Ökosysteme im Miniaturformat
Seitdem hat die Firma, die inzwischen ihren Sitz in Preith bei Eichstätt hat und ständig wächst, mehr als 100 Klimakammern geplant und gebaut, in denen alle gängigen Wetterparameter realistisch und präzise nachgestellt werden können. Auftraggeber sind Forschungseinrichtungen, die beispielsweise klimaresistente Pflanzen züchten, oder Firmen, die Werkstoffe oder Maschinen testen wollen. »Vor allem aber lassen sich in den Miniatur-Ökosystemen die Folgen des Klimawandels gut simulieren«, sagt Innerhofer. Der Markt wachse immer weiter, während die Zahl der Anbieter überschaubar geblieben sei. »An uns kommt man nicht mehr vorbei«, sagt der 41-Jährige stolz.

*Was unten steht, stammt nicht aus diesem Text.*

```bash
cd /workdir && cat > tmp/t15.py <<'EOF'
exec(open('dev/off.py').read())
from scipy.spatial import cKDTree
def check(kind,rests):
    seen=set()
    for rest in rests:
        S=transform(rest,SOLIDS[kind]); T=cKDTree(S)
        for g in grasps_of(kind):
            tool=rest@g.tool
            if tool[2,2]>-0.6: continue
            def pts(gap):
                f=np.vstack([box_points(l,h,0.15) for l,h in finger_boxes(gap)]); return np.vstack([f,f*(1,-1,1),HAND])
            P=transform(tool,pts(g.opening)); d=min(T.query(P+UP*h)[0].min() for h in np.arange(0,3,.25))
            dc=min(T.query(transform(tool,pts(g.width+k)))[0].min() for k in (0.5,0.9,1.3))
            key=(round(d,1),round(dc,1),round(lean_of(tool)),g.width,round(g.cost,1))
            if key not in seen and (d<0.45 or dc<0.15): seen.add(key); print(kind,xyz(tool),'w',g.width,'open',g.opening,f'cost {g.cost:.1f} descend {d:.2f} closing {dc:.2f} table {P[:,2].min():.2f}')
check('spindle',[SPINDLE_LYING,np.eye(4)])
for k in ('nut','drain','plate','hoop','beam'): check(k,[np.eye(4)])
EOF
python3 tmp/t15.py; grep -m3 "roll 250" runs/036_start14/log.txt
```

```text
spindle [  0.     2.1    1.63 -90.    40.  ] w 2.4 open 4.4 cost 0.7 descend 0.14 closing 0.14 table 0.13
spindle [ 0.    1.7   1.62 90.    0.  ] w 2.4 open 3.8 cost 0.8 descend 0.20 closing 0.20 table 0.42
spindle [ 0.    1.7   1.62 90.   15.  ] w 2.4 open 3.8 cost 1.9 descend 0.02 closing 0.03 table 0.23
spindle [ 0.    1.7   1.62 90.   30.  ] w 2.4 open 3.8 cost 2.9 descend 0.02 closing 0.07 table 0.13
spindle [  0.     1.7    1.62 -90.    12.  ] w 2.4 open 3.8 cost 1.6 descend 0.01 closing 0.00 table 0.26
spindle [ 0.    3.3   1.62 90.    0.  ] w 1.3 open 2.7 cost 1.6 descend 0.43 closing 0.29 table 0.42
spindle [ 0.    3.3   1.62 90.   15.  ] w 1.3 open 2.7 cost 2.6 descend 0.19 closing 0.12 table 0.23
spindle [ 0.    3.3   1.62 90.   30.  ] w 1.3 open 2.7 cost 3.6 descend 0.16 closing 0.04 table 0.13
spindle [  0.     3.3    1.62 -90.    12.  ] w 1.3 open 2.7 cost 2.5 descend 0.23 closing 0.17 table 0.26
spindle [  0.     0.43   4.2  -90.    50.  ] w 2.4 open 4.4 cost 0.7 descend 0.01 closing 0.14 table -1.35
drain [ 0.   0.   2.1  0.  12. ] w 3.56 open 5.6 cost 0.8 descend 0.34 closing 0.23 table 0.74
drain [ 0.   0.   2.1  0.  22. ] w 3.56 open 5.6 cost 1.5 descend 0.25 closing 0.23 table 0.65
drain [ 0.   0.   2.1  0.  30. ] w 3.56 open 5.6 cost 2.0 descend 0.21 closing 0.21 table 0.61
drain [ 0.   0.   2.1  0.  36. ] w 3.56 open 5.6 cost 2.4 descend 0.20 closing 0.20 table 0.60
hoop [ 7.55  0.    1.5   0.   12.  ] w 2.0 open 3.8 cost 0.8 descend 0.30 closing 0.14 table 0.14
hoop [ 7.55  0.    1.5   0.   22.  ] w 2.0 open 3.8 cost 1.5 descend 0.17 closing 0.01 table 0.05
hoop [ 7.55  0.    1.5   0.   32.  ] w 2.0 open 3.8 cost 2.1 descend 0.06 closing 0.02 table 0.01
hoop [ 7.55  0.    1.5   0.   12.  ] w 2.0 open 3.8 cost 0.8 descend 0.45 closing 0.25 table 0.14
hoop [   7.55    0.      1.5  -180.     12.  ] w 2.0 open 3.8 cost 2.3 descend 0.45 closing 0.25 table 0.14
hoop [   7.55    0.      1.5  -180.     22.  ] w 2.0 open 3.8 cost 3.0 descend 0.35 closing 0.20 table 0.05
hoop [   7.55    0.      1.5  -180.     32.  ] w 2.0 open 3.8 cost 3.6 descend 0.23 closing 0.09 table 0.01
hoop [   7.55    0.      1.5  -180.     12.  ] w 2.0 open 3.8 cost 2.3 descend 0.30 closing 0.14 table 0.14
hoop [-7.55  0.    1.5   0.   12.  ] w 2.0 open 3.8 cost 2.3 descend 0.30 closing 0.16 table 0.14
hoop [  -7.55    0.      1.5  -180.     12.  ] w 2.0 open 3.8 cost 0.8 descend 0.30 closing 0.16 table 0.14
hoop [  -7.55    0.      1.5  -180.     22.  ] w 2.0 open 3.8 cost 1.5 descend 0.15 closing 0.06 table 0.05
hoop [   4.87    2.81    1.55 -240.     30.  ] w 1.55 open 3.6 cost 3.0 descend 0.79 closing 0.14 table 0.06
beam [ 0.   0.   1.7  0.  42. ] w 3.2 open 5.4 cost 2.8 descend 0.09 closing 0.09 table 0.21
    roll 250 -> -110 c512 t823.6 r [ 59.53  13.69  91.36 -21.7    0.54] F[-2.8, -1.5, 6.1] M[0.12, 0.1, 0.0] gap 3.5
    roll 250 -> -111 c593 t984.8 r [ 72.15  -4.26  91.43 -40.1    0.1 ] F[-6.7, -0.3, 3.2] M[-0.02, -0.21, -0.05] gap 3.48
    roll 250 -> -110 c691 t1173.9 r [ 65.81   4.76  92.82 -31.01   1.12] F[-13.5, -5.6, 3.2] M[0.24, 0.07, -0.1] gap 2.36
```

Marktlücke Hightech-Forschungsbauten
Das gilt umso mehr, als der agile Unternehmer 2017 eine weitere Marktlücke entdeckte: Hightech-Bauten für Wissenschaft und Forschung. Damit will Innerhofer das Auf und Ab des Anlagenbaus ausgleichen und »in ruhigeres Fahrwasser gelangen«. Ein erster Meilenstein war der terraXcube in Bozen, in dem extreme klimatische Bedingungen simuliert werden können. Das erspart Wissenschaftlern aufwendige Reisen.
Biotop in der Box
Inzwischen ist regineering zudem als Generalunternehmer tätig und deckt die ganze Bandbreite von Entwicklung über Fertigung bis zu Montage und Betrieb ab. »Damit können wir maximal flexibel auf Kundenwünsche eingehen«, sagt Innerhofer. Das erste Projekt ist eine fast vollständig energieautarke Forschungs- und Lehrstation aus Holz für die TUM in Berchtesgaden. »Wir lösen Probleme, die noch keiner davor gelöst hat«, sagt Innerhofer selbstbewusst. Das gilt auch für eine innovative Eigenentwicklung, die jetzt vermarktet werden soll: das EnviroLab, ein Biotop in der Box als Forschungsplattform für Umweltfragen. »Dass sich die Firma so positiv entwickelt und in jedem Bereich so ein großes Potenzial aufweist«, hätte er nie gedacht, sagt der Unternehmer rückblickend.
Offen für Neues
Maßgeblich zum Erfolg beigetragen hat wohl auch Innerhofers Offenheit für Neues. So bewarb er sich 2020 für eine anspruchsvolle Kunstinstallation und bekam tatsächlich den Zuschlag: Sein Unternehmen durfte die 243 Stahlsilhouetten für die Gedenkstätte anlässlich des 40. Jahrestags des Oktoberfestattentats auf der Theresienwiese bearbeiten und aufstellen. Innerhofer: »Wir lieben solche Herausforderungen für unser Team und fühlen uns sehr geehrt.«
Zur Person: Stefan Innerhofer
Stefan Innerhofer, Jahrgang 1981, wuchs auf einem Bergbauernhof in Südtirol auf. Während seines Maschinenbaustudiums an der TUM gründete er das Start-up refuel GmbH mit einer Tankstelle für regenerative Treibstoffe und später das Ingenieurbüro Duft & Innerhofer GbR, das Motoren für Pflanzenöle entwickelte. Daraus entstand 2012 die regineering GmbH mit dem heutigen Firmensitz in Preith, die mit 80 Mitarbeitern Umweltsimulationssysteme sowie Hightech-Bauten für Wissenschaft, Forschung und Industrie entwickelt und fertigt.